Earlier this year, GSA renamed the regional administrations as ‘regional commissioners’… and named regional senior executives

But last week, GSA Administrator Martha Johnson issued a memo titled “Regional Leadership Structure” — posted below — which seeks to define the role of the regional administrators.

The regional administrator is the GSA official in the region who represents the administrator, and is the face of GSA and the White House in the region. There is new significance to this role because GSA, for the first time, is in a limelight position with an administration. We are being asked to do much more and do it in a much more visible and governmentwide arena.
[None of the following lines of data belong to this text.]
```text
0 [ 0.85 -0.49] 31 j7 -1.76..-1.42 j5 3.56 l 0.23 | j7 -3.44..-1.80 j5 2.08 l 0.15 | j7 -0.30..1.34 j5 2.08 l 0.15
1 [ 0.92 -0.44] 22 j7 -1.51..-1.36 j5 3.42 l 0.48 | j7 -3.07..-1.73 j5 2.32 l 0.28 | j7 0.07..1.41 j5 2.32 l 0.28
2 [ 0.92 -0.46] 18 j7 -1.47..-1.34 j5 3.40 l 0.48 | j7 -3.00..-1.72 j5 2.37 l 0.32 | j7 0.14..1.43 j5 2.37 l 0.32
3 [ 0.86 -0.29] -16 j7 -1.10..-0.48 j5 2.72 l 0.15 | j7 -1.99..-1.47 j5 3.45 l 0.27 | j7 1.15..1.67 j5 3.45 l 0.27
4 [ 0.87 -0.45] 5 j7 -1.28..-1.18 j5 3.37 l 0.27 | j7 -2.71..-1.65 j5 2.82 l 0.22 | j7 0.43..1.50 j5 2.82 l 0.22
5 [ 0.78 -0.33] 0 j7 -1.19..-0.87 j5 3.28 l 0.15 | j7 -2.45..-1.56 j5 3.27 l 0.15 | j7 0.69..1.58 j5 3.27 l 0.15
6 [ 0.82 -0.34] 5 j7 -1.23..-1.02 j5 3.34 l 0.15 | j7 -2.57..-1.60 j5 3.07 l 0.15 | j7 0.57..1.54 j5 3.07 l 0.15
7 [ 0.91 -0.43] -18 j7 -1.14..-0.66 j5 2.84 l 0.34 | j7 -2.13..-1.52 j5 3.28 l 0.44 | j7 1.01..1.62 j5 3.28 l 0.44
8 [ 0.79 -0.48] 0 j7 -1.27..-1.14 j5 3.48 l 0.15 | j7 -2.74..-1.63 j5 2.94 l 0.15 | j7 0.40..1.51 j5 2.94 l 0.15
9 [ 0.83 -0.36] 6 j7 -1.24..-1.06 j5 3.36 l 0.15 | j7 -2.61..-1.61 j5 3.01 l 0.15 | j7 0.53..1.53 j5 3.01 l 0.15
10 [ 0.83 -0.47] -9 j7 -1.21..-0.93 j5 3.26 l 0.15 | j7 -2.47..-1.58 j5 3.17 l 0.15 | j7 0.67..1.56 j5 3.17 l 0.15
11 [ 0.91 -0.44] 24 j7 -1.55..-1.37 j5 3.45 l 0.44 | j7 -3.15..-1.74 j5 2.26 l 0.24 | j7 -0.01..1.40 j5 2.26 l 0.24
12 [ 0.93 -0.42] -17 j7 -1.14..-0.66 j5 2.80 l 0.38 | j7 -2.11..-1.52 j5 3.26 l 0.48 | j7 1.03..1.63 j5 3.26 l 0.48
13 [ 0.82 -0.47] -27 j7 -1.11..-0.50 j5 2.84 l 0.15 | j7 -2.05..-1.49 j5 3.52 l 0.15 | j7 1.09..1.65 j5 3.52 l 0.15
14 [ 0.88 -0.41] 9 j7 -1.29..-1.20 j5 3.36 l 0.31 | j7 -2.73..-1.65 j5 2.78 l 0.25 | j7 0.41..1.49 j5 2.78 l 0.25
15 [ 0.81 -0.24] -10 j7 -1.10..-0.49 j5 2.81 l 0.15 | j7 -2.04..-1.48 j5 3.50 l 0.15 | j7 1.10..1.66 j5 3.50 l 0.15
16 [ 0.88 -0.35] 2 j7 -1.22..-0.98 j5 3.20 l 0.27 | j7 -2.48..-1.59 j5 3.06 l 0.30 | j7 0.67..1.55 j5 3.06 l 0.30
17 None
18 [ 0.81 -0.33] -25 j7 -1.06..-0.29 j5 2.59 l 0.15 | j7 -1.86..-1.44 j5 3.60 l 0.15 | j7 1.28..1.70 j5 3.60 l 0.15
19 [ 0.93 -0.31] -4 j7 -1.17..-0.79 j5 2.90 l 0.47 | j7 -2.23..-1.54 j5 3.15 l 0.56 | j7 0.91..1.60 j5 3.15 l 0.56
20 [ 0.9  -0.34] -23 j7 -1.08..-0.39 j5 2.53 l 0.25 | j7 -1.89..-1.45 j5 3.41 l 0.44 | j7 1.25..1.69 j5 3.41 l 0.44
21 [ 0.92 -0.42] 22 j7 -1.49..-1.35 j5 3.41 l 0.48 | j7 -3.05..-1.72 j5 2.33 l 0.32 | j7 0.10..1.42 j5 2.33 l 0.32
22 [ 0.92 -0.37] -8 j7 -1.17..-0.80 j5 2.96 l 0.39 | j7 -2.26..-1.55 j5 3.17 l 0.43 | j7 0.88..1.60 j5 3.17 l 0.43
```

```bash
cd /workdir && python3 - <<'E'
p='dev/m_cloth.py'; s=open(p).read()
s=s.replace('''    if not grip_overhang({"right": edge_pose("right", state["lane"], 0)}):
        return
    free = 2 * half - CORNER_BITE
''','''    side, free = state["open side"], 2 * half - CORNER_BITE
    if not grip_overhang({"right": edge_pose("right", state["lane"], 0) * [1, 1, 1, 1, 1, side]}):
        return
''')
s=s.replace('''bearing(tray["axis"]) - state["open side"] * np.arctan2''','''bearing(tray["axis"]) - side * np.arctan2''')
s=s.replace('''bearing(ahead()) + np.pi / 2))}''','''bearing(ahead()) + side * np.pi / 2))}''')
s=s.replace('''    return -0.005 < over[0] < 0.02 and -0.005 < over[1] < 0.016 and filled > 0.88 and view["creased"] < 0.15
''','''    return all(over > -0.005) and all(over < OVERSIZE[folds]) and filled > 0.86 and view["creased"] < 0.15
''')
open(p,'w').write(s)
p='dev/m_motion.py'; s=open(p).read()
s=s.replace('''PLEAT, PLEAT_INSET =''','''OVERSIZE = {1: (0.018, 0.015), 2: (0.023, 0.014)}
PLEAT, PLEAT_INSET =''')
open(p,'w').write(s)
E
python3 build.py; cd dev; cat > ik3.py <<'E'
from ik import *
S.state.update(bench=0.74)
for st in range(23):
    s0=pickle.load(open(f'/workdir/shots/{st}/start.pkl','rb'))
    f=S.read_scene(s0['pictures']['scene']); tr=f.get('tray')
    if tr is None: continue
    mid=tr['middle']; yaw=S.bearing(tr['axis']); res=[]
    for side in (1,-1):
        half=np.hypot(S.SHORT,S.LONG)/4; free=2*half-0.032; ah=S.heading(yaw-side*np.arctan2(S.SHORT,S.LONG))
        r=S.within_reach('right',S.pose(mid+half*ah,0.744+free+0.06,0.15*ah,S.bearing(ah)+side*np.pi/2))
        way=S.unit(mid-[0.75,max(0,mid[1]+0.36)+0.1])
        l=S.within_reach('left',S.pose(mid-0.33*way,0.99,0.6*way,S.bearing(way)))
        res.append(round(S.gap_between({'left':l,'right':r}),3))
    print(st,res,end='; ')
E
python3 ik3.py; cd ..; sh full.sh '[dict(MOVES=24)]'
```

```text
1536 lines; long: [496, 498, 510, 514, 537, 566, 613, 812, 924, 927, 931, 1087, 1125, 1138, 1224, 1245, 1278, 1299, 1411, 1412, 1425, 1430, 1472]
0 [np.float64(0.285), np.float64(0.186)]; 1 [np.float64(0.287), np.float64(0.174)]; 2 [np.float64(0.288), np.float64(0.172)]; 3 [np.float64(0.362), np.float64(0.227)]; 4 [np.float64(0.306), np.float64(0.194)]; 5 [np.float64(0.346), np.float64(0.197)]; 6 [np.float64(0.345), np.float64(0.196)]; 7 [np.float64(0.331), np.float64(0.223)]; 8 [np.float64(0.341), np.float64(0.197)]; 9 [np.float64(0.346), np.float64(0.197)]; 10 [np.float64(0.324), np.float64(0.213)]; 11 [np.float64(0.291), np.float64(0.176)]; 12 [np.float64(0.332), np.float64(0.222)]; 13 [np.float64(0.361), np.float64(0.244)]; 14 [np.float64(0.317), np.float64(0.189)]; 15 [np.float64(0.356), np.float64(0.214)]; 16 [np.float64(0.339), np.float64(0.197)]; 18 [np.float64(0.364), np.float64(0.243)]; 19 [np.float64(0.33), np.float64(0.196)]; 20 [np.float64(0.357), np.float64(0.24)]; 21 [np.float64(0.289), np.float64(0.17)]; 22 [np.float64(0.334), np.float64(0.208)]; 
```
While previously, the regional administrators were expected to “run” the operational divisions of the region, that ends up being “somewhat foolish” as the expertise, situational knowledge, and functional clustering was in the Federal Acquisition Service and the Public Building Service, she said. “Asking a regional administrator to assume a knowledgeable oversight role did not regularly match their qualifications.”

Read the full memo here:

View this document on Scribd

Previous posts:

DorobekINSIDER: GSA renames regional administrators as ‘regional commissioners’ — the first step to a broader reorg? [March 18, 2009]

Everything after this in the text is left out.